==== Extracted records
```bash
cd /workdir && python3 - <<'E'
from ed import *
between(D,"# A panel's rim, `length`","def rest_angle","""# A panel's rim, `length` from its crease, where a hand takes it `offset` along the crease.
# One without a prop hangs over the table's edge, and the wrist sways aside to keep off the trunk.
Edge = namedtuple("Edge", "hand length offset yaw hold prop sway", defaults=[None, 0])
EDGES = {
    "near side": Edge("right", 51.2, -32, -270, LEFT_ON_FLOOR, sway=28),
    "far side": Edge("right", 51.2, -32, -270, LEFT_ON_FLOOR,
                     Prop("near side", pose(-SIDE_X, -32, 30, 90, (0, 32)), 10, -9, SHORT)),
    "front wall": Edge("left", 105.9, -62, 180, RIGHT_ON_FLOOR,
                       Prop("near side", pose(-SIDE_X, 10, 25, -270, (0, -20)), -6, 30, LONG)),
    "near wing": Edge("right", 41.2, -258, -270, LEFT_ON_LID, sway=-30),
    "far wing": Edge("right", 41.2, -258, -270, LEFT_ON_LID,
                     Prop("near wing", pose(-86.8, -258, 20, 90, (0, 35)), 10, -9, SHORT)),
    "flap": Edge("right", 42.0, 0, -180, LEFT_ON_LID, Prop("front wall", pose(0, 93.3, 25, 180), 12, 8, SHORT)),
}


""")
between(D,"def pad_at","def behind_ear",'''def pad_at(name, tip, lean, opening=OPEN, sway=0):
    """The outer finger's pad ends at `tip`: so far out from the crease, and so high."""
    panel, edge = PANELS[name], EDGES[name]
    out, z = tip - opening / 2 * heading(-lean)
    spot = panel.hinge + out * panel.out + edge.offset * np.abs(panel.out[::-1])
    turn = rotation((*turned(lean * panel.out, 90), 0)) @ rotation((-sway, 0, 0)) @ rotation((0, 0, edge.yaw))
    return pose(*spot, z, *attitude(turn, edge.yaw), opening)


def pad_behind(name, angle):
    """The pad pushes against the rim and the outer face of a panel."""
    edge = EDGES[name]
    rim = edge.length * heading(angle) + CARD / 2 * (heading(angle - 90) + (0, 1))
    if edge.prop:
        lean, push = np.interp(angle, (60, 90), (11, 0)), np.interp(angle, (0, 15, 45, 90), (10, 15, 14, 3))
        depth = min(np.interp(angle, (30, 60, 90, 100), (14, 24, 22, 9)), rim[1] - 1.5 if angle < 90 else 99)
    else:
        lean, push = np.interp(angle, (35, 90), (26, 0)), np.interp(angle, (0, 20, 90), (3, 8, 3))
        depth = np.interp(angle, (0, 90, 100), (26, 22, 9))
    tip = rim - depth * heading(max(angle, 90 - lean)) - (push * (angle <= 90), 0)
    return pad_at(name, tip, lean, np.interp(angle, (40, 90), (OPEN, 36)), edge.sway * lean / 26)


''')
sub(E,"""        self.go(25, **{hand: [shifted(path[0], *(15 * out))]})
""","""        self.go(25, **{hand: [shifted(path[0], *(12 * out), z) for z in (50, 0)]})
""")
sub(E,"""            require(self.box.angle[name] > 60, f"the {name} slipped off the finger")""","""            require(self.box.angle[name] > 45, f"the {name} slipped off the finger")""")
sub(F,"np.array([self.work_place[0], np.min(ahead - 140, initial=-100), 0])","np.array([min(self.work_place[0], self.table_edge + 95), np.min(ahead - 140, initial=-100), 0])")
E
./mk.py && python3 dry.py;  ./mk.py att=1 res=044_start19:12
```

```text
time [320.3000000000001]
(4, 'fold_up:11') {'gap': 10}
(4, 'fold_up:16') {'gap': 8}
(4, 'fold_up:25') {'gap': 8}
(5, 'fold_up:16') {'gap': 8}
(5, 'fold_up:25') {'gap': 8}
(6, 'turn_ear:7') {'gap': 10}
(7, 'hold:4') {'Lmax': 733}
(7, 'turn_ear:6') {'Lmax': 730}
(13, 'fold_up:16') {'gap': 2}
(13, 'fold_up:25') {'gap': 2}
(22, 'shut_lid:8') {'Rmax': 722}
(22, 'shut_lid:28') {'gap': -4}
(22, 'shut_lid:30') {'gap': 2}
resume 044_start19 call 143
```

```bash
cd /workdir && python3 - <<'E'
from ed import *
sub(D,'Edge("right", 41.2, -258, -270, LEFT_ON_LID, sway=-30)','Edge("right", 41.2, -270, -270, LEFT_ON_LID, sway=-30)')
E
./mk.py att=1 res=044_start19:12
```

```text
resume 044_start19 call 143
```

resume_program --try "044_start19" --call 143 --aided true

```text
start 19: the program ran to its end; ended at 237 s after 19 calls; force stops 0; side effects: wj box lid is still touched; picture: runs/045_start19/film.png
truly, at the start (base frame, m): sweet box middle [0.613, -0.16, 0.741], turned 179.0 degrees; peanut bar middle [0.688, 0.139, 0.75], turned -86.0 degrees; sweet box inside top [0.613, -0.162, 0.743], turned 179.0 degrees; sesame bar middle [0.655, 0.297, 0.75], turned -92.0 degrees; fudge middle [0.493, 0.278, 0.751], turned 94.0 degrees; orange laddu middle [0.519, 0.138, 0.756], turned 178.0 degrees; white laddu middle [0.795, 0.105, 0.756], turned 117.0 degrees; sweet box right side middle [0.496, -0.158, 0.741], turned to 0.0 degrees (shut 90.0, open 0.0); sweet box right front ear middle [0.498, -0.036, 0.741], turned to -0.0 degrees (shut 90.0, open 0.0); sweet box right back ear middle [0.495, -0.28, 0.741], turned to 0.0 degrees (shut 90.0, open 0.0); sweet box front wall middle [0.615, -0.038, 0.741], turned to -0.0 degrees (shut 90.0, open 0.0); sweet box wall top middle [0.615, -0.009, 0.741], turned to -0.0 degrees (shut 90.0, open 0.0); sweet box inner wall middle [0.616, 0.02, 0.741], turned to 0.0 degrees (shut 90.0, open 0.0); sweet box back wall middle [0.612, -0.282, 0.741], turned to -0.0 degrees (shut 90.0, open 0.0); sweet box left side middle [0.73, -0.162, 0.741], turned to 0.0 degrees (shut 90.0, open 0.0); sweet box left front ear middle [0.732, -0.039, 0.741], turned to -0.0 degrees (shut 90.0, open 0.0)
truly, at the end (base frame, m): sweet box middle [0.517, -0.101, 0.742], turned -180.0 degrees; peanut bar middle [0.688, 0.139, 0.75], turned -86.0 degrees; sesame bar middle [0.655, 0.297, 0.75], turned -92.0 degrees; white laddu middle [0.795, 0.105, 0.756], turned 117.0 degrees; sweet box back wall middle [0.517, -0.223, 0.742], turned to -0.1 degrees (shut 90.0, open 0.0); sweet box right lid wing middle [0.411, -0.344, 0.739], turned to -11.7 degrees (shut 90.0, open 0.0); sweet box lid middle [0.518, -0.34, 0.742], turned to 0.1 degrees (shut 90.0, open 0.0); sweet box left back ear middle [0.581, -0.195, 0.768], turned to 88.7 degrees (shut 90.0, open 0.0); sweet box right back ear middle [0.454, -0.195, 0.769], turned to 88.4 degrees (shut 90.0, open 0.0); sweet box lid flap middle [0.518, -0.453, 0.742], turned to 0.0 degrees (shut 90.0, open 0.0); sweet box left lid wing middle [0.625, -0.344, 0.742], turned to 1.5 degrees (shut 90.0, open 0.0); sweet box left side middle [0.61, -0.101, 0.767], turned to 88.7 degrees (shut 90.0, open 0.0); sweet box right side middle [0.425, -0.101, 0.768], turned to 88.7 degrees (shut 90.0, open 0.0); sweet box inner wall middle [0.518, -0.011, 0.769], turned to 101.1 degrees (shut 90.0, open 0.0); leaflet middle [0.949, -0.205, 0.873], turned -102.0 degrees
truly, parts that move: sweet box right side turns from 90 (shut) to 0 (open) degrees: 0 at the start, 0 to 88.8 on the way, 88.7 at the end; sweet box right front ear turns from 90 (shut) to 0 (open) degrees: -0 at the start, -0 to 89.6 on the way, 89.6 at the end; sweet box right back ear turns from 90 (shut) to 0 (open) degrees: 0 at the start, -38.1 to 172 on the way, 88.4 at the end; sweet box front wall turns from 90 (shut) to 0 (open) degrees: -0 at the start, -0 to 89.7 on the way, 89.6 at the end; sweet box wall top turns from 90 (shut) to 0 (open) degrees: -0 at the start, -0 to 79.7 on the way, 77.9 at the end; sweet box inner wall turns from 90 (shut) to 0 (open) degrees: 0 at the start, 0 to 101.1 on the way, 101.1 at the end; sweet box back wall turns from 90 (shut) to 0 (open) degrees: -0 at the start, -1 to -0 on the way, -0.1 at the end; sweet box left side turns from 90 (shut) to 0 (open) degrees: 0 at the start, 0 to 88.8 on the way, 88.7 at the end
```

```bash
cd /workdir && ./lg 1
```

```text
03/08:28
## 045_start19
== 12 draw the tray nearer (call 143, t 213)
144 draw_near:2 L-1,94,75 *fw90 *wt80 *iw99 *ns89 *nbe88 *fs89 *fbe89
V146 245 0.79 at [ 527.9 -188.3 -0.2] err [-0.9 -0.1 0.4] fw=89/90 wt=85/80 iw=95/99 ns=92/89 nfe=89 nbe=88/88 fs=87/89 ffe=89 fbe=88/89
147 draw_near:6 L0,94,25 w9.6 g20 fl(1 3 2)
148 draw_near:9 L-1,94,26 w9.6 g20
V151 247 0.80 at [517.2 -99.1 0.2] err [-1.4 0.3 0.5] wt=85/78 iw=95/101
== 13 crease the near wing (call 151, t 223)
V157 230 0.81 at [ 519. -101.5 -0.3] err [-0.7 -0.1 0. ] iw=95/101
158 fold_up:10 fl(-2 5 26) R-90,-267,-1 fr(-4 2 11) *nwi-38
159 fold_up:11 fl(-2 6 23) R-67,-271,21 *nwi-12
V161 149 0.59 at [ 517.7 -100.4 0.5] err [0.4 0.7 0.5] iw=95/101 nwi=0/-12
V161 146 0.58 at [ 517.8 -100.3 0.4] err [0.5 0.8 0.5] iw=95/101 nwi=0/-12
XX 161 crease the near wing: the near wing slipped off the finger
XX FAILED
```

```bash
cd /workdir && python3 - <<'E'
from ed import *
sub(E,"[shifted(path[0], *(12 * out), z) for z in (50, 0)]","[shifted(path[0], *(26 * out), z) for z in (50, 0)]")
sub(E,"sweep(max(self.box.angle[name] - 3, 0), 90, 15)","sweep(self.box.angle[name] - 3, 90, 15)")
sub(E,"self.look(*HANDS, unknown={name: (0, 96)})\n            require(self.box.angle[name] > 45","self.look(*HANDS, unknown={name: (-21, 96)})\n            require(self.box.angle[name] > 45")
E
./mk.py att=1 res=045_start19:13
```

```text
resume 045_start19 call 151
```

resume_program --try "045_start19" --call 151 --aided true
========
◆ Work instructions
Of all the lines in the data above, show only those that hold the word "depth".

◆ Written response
        depth = min(np.interp(angle, (30, 60, 90, 100), (14, 24, 22, 9)), rim[1] - 1.5 if angle < 90 else 99)
        depth = np.interp(angle, (0, 90, 100), (26, 22, 9))
    tip = rim - depth * heading(max(angle, 90 - lean)) - (push * (angle <= 90), 0)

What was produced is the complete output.